Employee/Member Information: Complete these fields with YOUR Personal Information
- Name: (Your Name) First Name Last Name
- Social Security Number
- Gender: Male/Female
- Date of Birth
- State of Birth
- Address
- City
- State
- Zip
- Phone Number
- Occupation: Use Missionary or Pastor etc.
- Annual Compensation: Use the annual salary you are accepting from Reliant
- Hours worked per week
- Email address: This should auto-fill
- Question: Are you actively performing the duties of your occupation or profession? Select "Yes"
- Question: Have you used tobacco in any form in the last 12 months? Select the appropriate answer - Yes/No
Coverage Elected and Amounts: Select the Amounts and Types of Coverage from the options provided
Voluntary Term Life Coverage Employee
- This is additional Life insurance to cover you, the employee.
- Select Enroll/Decline per your preference
- Note: you may elect up to $100,000 in guaranteed coverage. For greater amounts of coverage RSLI may seek evidence of insurability. Contact Employment Services for information about this benefit.
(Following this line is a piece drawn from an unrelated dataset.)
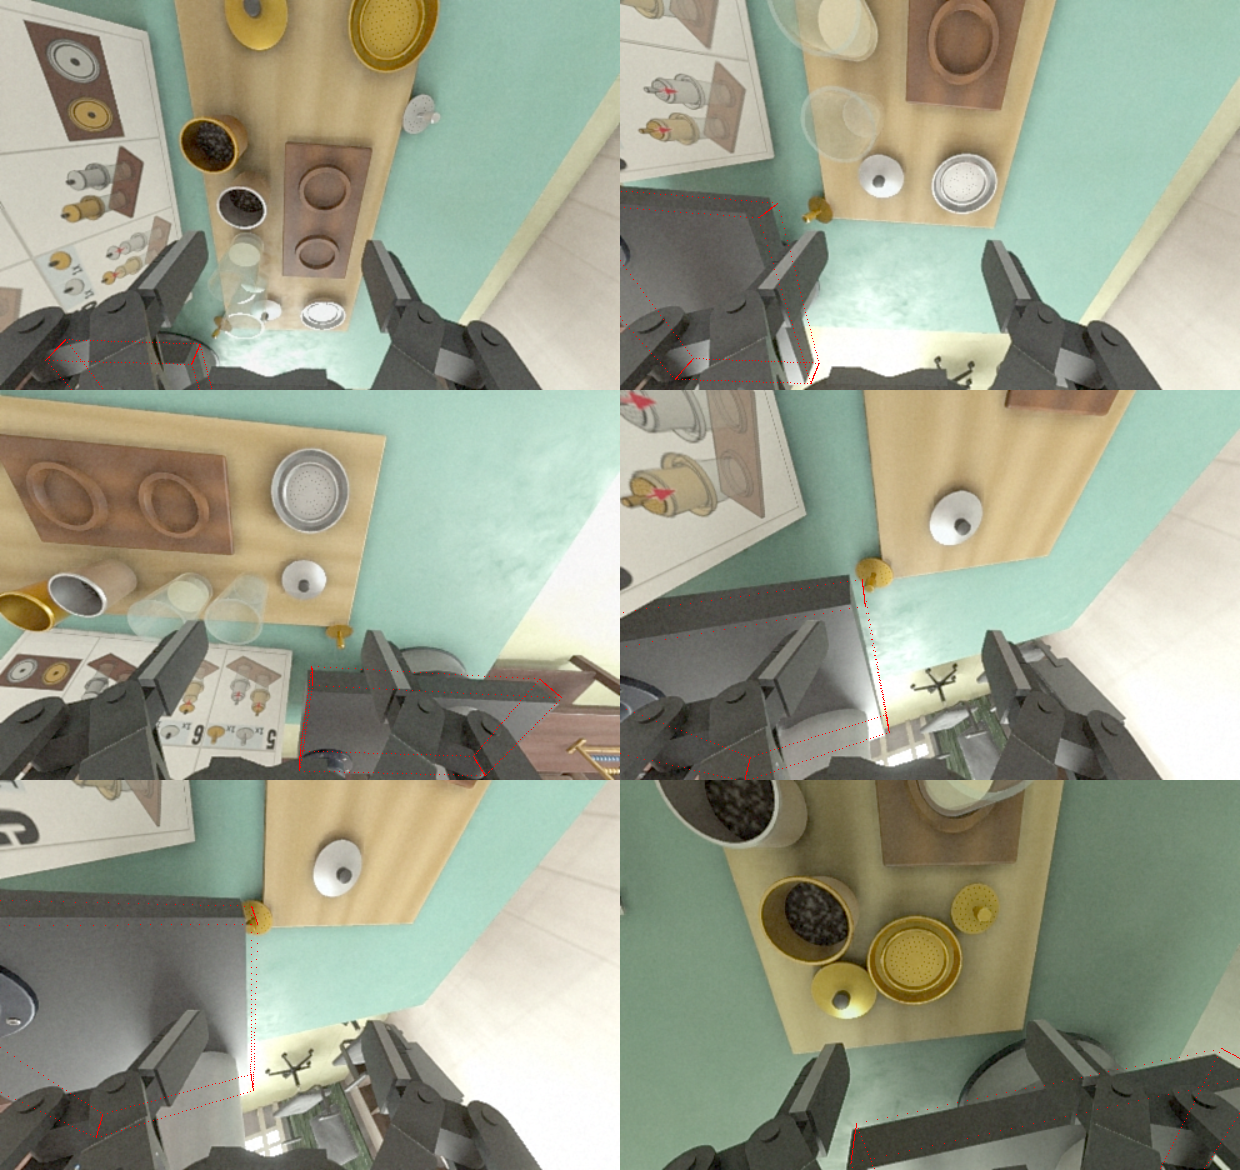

Voluntary Term Life Spouse
- This is additional Life insurance to cover your spouse
- Select Enroll/Decline per your preference
- Note: you may elect up to $30,000 in guaranteed coverage. For greater amounts of coverage RSLI may seek evidence of insurability. Contact Employment Services for information about this benefit.
- Once you Select "enroll" for this coverage you will then need to go back and complete the section above titled: Spouse Information (it will appear with red text boxes when you select "Enroll")
- Spouse Name
- Gender
- Date of Birth
- State of Birth
- Address
- City
- State
- Zip
- Question: Has your spouse used tobacco in any form in the last 12 months? Select the appropriate answer - Yes/No
Voluntary Term Life Dependents
- This is additional Life insurance to cover your dependents (children 26 years of age and younger).
- Select Enroll/Decline per your preference
- Note: you may elect up to $10,000 in guaranteed coverage.
Click "finish"
Reliant will review the paperwork and notify you should we need corrections or additional paperwork.
Once the forms have been verified as complete, you will receive an email with all completed forms attached as PDF's.